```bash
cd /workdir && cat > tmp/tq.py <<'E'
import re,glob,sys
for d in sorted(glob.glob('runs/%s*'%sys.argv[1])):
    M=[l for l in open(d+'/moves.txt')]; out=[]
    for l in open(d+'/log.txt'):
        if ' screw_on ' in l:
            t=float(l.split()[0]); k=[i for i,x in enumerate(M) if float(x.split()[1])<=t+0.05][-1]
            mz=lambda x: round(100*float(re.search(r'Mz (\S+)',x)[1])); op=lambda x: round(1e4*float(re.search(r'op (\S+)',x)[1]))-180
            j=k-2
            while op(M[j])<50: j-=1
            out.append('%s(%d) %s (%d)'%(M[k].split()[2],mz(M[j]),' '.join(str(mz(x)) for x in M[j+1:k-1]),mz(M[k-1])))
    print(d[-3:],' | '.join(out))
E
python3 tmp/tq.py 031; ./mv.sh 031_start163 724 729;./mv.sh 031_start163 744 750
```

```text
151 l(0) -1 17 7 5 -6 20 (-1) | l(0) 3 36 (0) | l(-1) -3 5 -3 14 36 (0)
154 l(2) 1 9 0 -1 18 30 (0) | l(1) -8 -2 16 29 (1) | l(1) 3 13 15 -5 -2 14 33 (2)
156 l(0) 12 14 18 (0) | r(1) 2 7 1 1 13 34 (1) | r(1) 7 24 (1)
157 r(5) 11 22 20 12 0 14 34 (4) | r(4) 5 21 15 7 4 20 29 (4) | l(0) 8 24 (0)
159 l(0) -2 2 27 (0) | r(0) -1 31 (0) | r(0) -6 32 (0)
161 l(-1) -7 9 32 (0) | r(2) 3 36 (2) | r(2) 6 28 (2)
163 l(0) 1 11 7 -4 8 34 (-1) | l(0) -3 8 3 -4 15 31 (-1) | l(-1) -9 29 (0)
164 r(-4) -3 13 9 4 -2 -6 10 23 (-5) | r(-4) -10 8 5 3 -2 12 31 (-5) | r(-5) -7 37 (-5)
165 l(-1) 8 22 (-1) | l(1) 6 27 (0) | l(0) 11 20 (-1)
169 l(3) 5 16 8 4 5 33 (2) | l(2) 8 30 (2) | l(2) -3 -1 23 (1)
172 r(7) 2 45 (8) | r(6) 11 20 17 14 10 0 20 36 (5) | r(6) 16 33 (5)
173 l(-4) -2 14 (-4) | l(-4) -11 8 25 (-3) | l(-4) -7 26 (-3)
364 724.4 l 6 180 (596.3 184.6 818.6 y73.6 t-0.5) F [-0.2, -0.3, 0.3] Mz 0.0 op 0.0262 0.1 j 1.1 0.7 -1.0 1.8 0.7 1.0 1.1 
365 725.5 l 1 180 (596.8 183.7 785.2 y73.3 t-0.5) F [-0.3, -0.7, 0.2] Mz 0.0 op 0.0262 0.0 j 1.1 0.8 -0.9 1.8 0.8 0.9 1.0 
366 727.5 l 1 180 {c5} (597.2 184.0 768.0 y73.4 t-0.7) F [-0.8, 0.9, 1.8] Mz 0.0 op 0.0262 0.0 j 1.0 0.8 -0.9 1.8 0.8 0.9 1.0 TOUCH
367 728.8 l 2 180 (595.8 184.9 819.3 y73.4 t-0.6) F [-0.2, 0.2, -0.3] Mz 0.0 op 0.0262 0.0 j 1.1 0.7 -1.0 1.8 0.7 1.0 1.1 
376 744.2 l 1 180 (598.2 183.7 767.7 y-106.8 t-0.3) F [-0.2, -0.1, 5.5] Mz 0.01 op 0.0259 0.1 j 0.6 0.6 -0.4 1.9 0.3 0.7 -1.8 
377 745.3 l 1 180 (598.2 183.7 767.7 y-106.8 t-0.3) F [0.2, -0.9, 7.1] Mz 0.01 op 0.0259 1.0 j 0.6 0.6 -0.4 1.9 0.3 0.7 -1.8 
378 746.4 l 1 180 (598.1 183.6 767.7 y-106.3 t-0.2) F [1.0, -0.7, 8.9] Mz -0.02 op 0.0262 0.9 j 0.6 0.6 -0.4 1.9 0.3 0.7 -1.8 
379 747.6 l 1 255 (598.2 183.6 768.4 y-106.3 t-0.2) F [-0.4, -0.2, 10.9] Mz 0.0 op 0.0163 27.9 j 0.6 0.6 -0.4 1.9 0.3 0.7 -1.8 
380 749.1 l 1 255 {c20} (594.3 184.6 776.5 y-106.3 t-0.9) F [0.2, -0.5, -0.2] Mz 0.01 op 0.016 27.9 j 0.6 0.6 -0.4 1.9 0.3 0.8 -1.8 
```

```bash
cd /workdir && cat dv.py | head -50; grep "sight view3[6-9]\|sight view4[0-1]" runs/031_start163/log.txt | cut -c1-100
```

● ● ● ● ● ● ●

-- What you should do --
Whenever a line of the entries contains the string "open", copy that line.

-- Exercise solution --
    M=[l for l in open(d+'/moves.txt')]; out=[]
    for l in open(d+'/log.txt'):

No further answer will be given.